Kathlen Heloise Pfiffer

Hoje uma amiga minha veio dizer-me que estava lendo meus textos e que tinha se identificado com alguns deles.
Senti uma pontadinha de orgulho de mim mesma, mas, logo em seguida, ao abrir a página em que publico os mesmos,
senti não uma pontadinha, mas uma apendicite daquelas bravas, ao me dar conta que eu simplesmente não escrevi mais.

Não escrevi mais. Olhando assim me parece assustador.
Mas, consegui encontrar uma razão plausível, não compreensível, mas plausível para o causo.
Minha vida tem sido feita de contas. Não sobram mais espaços para palavras.

Faço contas todas as manhãs da semana durante dois semestres por ano na faculdade.
Engenharia não é lá feita para aqueles amantes das palavras.

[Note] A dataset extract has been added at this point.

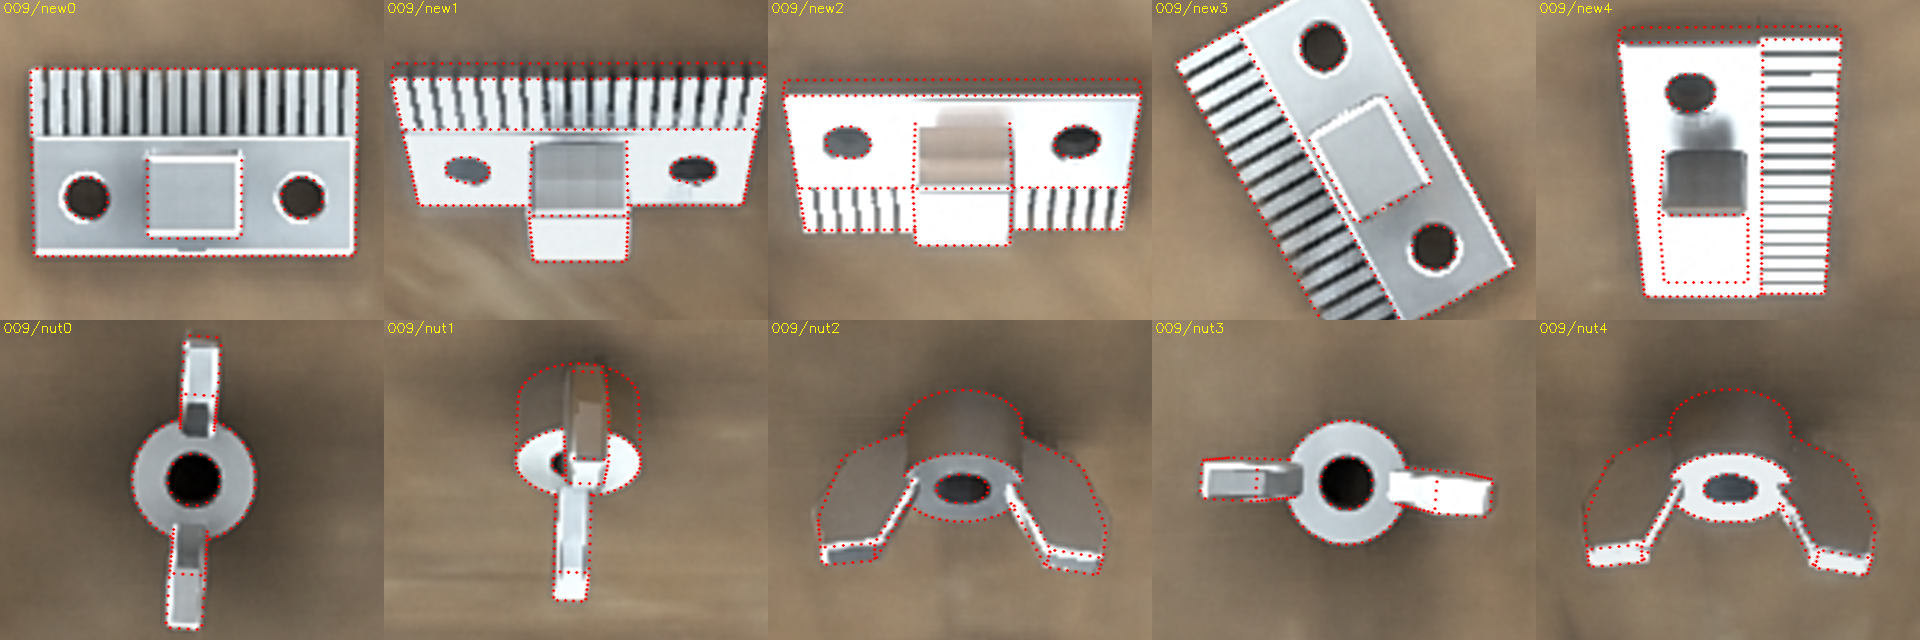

Faço contas todas as tardes olhando para o relógio, diminuindo de 17h00min o horário em que me encontro.
Faço contas de custos toda vez que compro algo muito caro, abrindo o site do Banco e vendo o extrato do cartão de crédito,
diminuindo do limite total tudo que já gastei até agora. Faço as contas de quantos esporros vou ouvir da minha mãe
por eu estar gastando mais do que minha bolsa de estudos cobre.

Todos os dias da semana faço as contas de quantos dias faltam para o final de semana. E quando chega o final de semana,
faço contas meio que não querendo fazer, pra ver quantas horas ainda me restam de final de semana.

Todo domingo, faço contas de quantas horas vou precisar dormir pra conseguir acordar segunda feira e ir pra faculdade sóbria
o suficiente para fazer contas e depois me manter acordada no trabalho fazendo as contas de quantas vezes minha chefe diz:
por gentileza, dê uma olhadinha no e-mail que eu te encaminhei com um pedido relativo a reserva de carro para a visita
técnica dos pesquisadores... bla bla bla (faço contas inclusive imaginando quanto tempo vai levar pra eu arranjar um estágio
decente).

Todos os minutos faço contas do tamanho da saudade que sinto do meu namorado, e faço contas pra saber quanto tempo ainda
falta para chegar sexta feira pra gente poder ficar juntinho, e daí me lembro que nesse momento, começam as contas infelizes
de quanto ainda sobra de tempo pra gente ficar junto, até chegar domingo a noite e eu ter que fazer as contas de quanto
tempo eu vou precisar dormir para ficar de boa na segunda feira.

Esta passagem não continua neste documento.